Mayor Says: “Tenants Should Pay Rent: ‘If They Can’”

Mayor Says: “Tenants Should Pay Rent: ‘If They Can’”

 By Yehudit Garmaise

In April 2020, the number of New Yorkers who were unemployed was 1,435,688, however, as the economy recovers from COVID, that figure has been cut in half, and 772,158 of those new Yorkers have returned to work.  

While Mayor Bill de Blasio trumpets the city’s recovery from the pandemic in most regards, he continues to criticize the end of the federal mandate to bar evictions of tenants who did not pay their rent.

In addition, the mayor emphasizes tenants’ need to have representation in court, which his administration provides to tenants who were at risk of being evicted, likely for non-payment of rent, throughout the pandemic with Right-to-Counsel legislation he called “historic.”

In September, New York City’s largest landlord group, the Rent Stabilization Association (RSA), which successfully argued in the US Supreme Court against the eviction ban that had been in place since March 2020, reported that during that time they had collectively lost $19 billion: due to unpaid rent.

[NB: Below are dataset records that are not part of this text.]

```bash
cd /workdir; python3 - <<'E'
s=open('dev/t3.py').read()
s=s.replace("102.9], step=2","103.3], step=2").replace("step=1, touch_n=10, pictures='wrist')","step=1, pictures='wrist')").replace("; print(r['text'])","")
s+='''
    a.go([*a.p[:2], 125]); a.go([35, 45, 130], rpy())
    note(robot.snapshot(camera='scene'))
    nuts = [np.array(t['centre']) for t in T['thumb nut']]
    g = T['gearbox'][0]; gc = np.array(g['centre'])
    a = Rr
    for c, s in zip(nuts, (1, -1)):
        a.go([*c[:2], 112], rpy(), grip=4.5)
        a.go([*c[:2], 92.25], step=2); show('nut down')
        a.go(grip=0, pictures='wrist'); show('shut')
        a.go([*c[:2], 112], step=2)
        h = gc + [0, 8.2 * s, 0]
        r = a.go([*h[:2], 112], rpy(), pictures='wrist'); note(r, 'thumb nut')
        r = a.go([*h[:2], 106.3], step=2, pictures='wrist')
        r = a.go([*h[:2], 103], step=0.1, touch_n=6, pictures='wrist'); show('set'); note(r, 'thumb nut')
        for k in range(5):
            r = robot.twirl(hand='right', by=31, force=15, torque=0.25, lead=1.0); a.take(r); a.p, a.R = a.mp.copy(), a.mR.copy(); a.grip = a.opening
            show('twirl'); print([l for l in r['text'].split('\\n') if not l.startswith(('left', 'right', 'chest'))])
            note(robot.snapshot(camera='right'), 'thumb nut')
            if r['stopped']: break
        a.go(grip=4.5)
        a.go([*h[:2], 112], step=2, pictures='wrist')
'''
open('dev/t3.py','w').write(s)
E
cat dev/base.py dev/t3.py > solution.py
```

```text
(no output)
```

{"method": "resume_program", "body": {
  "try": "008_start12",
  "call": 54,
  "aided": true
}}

The RSA explained that not only were they not paid for the apartments and services they provided for 18 months, but as the tenants were increasingly emboldened to expect that their rent be forgiven, the landlords were given no way to contest what the tenants reported as their hardships, while tenants were given free legal services in court.

The mayor said this morning that “historically, landlords did have representation, while tenants did not, and that was an imbalance that needed to be addressed.”

Now that joblessness has now returned to pre-pandemic levels, this morning BoroPark24 asked the mayor why, at this point: non-payment of rent could result in what he still seems to be calling “illegal evictions”?

“You are right:” the mayor told BoroPark24, “finally the economy is coming back, but, that is really recent," although unemployment has been down for months.

“If you can afford to pay the rent: pay the rent,” said the mayor, who was speaking as if paying rent were an optional condition to staying in an apartment. “Because the buildings need to keep going. The heat needs to stay on, the repairs need to be made.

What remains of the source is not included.